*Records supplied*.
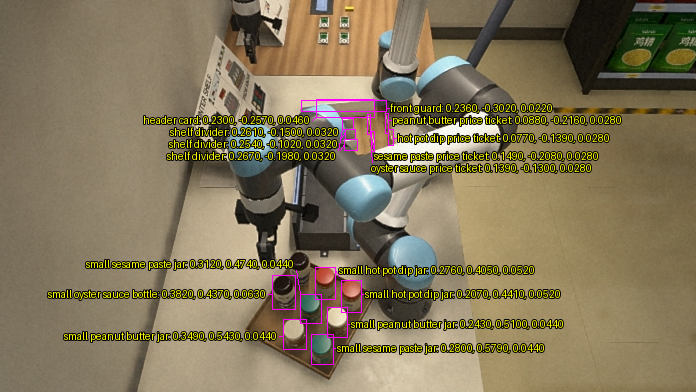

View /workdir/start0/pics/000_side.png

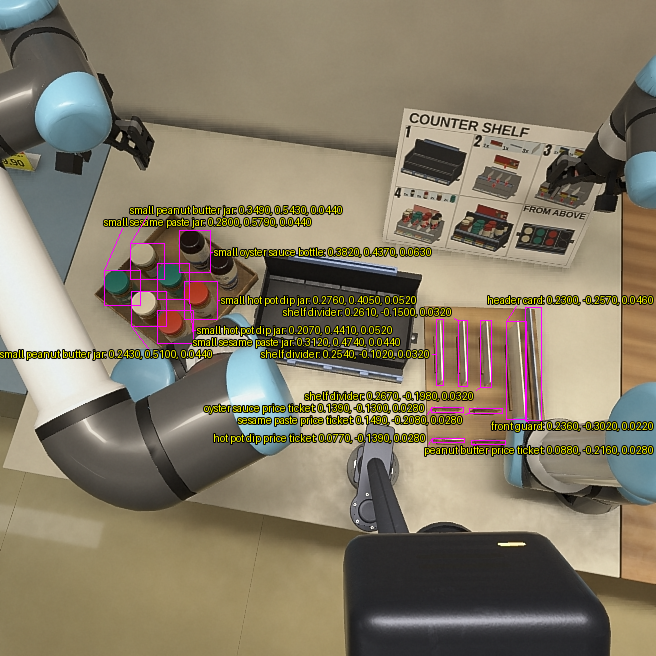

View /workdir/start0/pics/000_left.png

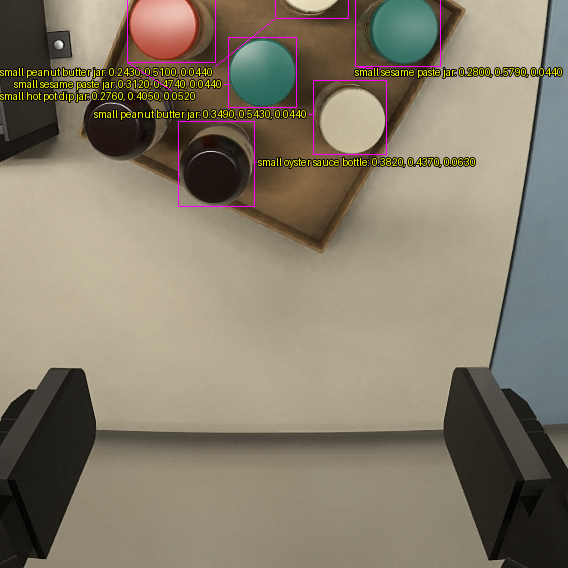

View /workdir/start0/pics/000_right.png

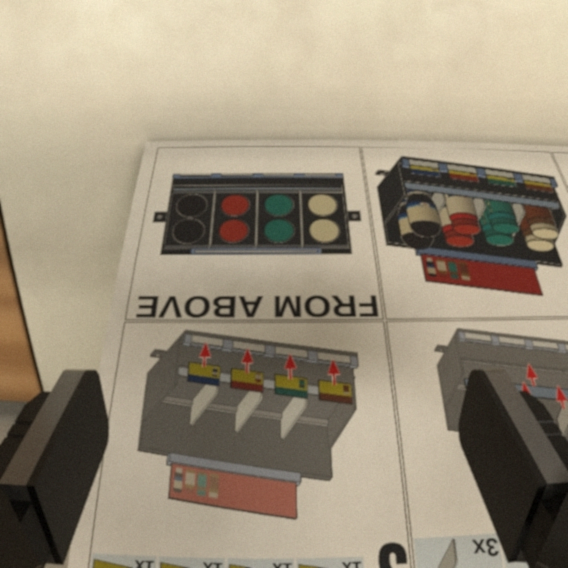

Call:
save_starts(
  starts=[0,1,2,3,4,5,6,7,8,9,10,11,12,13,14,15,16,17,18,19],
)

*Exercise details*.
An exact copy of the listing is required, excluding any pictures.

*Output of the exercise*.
View /workdir/start0/pics/000_side.png


View /workdir/start0/pics/000_left.png


View /workdir/start0/pics/000_right.png


Call:
save_starts(
  starts=[0,1,2,3,4,5,6,7,8,9,10,11,12,13,14,15,16,17,18,19],
)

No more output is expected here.